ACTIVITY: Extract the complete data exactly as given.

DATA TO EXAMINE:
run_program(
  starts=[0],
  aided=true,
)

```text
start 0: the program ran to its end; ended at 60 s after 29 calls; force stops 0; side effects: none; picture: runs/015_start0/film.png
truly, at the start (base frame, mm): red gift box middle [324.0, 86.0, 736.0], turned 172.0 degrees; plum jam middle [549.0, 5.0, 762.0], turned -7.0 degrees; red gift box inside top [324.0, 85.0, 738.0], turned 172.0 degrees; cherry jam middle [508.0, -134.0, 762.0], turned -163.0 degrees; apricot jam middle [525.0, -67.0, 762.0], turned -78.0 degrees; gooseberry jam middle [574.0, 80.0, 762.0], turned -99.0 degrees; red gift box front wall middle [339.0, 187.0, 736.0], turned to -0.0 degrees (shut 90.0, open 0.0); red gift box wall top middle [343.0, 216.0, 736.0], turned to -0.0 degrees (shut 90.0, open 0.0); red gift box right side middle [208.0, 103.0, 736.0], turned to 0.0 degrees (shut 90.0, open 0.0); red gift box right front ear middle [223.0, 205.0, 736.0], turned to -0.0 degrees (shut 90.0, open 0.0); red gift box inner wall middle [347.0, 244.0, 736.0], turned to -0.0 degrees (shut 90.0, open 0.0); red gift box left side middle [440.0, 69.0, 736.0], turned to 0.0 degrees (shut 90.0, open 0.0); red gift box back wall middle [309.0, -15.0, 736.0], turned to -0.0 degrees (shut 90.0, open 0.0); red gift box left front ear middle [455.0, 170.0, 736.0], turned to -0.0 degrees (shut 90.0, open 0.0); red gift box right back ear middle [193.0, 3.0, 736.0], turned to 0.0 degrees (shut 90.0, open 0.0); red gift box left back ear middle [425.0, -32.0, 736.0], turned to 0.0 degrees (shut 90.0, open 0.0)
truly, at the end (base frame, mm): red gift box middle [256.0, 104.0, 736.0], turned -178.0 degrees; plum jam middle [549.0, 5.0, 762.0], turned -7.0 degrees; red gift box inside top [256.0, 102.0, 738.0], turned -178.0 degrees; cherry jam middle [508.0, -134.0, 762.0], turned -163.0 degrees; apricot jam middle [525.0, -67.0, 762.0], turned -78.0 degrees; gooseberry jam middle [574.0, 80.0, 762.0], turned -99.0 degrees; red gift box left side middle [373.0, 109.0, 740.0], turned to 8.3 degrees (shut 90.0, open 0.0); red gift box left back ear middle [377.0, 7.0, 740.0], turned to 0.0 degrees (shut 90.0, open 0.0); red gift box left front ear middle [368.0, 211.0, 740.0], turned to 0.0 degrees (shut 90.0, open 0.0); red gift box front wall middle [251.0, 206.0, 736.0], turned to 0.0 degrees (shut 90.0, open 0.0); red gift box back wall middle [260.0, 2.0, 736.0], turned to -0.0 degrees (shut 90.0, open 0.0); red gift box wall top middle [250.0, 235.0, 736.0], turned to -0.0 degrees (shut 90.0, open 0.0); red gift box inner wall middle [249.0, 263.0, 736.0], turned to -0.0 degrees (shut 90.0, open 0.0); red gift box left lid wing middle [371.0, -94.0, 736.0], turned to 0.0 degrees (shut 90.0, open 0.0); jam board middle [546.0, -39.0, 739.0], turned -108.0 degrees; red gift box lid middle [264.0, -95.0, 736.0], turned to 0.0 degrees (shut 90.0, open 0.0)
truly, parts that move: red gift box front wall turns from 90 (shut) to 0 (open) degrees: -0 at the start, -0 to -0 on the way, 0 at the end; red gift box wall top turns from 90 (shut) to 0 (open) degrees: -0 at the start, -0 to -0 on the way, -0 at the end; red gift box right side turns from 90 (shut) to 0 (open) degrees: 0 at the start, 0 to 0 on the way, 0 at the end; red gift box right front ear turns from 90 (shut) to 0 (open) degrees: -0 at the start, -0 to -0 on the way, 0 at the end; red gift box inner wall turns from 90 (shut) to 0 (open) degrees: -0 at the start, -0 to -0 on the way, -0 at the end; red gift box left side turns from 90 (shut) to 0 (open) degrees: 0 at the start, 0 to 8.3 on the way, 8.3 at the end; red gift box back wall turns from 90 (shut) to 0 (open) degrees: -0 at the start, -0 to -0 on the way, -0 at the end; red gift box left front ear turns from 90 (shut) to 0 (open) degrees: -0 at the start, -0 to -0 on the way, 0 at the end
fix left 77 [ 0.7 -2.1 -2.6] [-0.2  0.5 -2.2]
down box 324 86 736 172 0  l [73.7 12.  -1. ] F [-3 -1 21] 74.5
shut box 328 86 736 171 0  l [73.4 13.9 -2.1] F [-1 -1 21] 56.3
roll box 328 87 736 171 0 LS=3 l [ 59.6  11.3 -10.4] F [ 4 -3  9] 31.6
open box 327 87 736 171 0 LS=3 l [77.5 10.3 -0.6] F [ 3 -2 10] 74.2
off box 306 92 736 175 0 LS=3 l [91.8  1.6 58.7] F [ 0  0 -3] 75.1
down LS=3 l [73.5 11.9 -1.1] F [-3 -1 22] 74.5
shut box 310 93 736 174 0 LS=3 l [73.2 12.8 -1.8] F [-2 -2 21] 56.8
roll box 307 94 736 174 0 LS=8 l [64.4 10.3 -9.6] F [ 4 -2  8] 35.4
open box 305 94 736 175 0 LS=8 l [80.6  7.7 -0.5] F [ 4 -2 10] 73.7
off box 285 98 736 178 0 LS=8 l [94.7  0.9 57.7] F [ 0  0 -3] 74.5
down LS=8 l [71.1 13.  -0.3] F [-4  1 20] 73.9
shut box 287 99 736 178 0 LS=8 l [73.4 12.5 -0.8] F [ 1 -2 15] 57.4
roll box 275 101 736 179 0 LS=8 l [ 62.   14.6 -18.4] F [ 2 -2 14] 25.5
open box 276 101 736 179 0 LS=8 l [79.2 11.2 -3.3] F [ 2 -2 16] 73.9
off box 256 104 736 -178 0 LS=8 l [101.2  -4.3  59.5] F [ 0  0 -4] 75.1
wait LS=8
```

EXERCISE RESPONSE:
run_program(
  starts=[0],
  aided=true,
)

```text
start 0: the program ran to its end; ended at 60 s after 29 calls; force stops 0; side effects: none; picture: runs/015_start0/film.png
truly, at the start (base frame, mm): red gift box middle [324.0, 86.0, 736.0], turned 172.0 degrees; plum jam middle [549.0, 5.0, 762.0], turned -7.0 degrees; red gift box inside top [324.0, 85.0, 738.0], turned 172.0 degrees; cherry jam middle [508.0, -134.0, 762.0], turned -163.0 degrees; apricot jam middle [525.0, -67.0, 762.0], turned -78.0 degrees; gooseberry jam middle [574.0, 80.0, 762.0], turned -99.0 degrees; red gift box front wall middle [339.0, 187.0, 736.0], turned to -0.0 degrees (shut 90.0, open 0.0); red gift box wall top middle [343.0, 216.0, 736.0], turned to -0.0 degrees (shut 90.0, open 0.0); red gift box right side middle [208.0, 103.0, 736.0], turned to 0.0 degrees (shut 90.0, open 0.0); red gift box right front ear middle [223.0, 205.0, 736.0], turned to -0.0 degrees (shut 90.0, open 0.0); red gift box inner wall middle [347.0, 244.0, 736.0], turned to -0.0 degrees (shut 90.0, open 0.0); red gift box left side middle [440.0, 69.0, 736.0], turned to 0.0 degrees (shut 90.0, open 0.0); red gift box back wall middle [309.0, -15.0, 736.0], turned to -0.0 degrees (shut 90.0, open 0.0); red gift box left front ear middle [455.0, 170.0, 736.0], turned to -0.0 degrees (shut 90.0, open 0.0); red gift box right back ear middle [193.0, 3.0, 736.0], turned to 0.0 degrees (shut 90.0, open 0.0); red gift box left back ear middle [425.0, -32.0, 736.0], turned to 0.0 degrees (shut 90.0, open 0.0)
truly, at the end (base frame, mm): red gift box middle [256.0, 104.0, 736.0], turned -178.0 degrees; plum jam middle [549.0, 5.0, 762.0], turned -7.0 degrees; red gift box inside top [256.0, 102.0, 738.0], turned -178.0 degrees; cherry jam middle [508.0, -134.0, 762.0], turned -163.0 degrees; apricot jam middle [525.0, -67.0, 762.0], turned -78.0 degrees; gooseberry jam middle [574.0, 80.0, 762.0], turned -99.0 degrees; red gift box left side middle [373.0, 109.0, 740.0], turned to 8.3 degrees (shut 90.0, open 0.0); red gift box left back ear middle [377.0, 7.0, 740.0], turned to 0.0 degrees (shut 90.0, open 0.0); red gift box left front ear middle [368.0, 211.0, 740.0], turned to 0.0 degrees (shut 90.0, open 0.0); red gift box front wall middle [251.0, 206.0, 736.0], turned to 0.0 degrees (shut 90.0, open 0.0); red gift box back wall middle [260.0, 2.0, 736.0], turned to -0.0 degrees (shut 90.0, open 0.0); red gift box wall top middle [250.0, 235.0, 736.0], turned to -0.0 degrees (shut 90.0, open 0.0); red gift box inner wall middle [249.0, 263.0, 736.0], turned to -0.0 degrees (shut 90.0, open 0.0); red gift box left lid wing middle [371.0, -94.0, 736.0], turned to 0.0 degrees (shut 90.0, open 0.0); jam board middle [546.0, -39.0, 739.0], turned -108.0 degrees; red gift box lid middle [264.0, -95.0, 736.0], turned to 0.0 degrees (shut 90.0, open 0.0)
truly, parts that move: red gift box front wall turns from 90 (shut) to 0 (open) degrees: -0 at the start, -0 to -0 on the way, 0 at the end; red gift box wall top turns from 90 (shut) to 0 (open) degrees: -0 at the start, -0 to -0 on the way, -0 at the end; red gift box right side turns from 90 (shut) to 0 (open) degrees: 0 at the start, 0 to 0 on the way, 0 at the end; red gift box right front ear turns from 90 (shut) to 0 (open) degrees: -0 at the start, -0 to -0 on the way, 0 at the end; red gift box inner wall turns from 90 (shut) to 0 (open) degrees: -0 at the start, -0 to -0 on the way, -0 at the end; red gift box left side turns from 90 (shut) to 0 (open) degrees: 0 at the start, 0 to 8.3 on the way, 8.3 at the end; red gift box back wall turns from 90 (shut) to 0 (open) degrees: -0 at the start, -0 to -0 on the way, -0 at the end; red gift box left front ear turns from 90 (shut) to 0 (open) degrees: -0 at the start, -0 to -0 on the way, 0 at the end
fix left 77 [ 0.7 -2.1 -2.6] [-0.2  0.5 -2.2]
down box 324 86 736 172 0  l [73.7 12.  -1. ] F [-3 -1 21] 74.5
shut box 328 86 736 171 0  l [73.4 13.9 -2.1] F [-1 -1 21] 56.3
roll box 328 87 736 171 0 LS=3 l [ 59.6  11.3 -10.4] F [ 4 -3  9] 31.6
open box 327 87 736 171 0 LS=3 l [77.5 10.3 -0.6] F [ 3 -2 10] 74.2
off box 306 92 736 175 0 LS=3 l [91.8  1.6 58.7] F [ 0  0 -3] 75.1
down LS=3 l [73.5 11.9 -1.1] F [-3 -1 22] 74.5
shut box 310 93 736 174 0 LS=3 l [73.2 12.8 -1.8] F [-2 -2 21] 56.8
roll box 307 94 736 174 0 LS=8 l [64.4 10.3 -9.6] F [ 4 -2  8] 35.4
open box 305 94 736 175 0 LS=8 l [80.6  7.7 -0.5] F [ 4 -2 10] 73.7
off box 285 98 736 178 0 LS=8 l [94.7  0.9 57.7] F [ 0  0 -3] 74.5
down LS=8 l [71.1 13.  -0.3] F [-4  1 20] 73.9
shut box 287 99 736 178 0 LS=8 l [73.4 12.5 -0.8] F [ 1 -2 15] 57.4
roll box 275 101 736 179 0 LS=8 l [ 62.   14.6 -18.4] F [ 2 -2 14] 25.5
open box 276 101 736 179 0 LS=8 l [79.2 11.2 -3.3] F [ 2 -2 16] 73.9
off box 256 104 736 -178 0 LS=8 l [101.2  -4.3  59.5] F [ 0  0 -4] 75.1
wait LS=8
```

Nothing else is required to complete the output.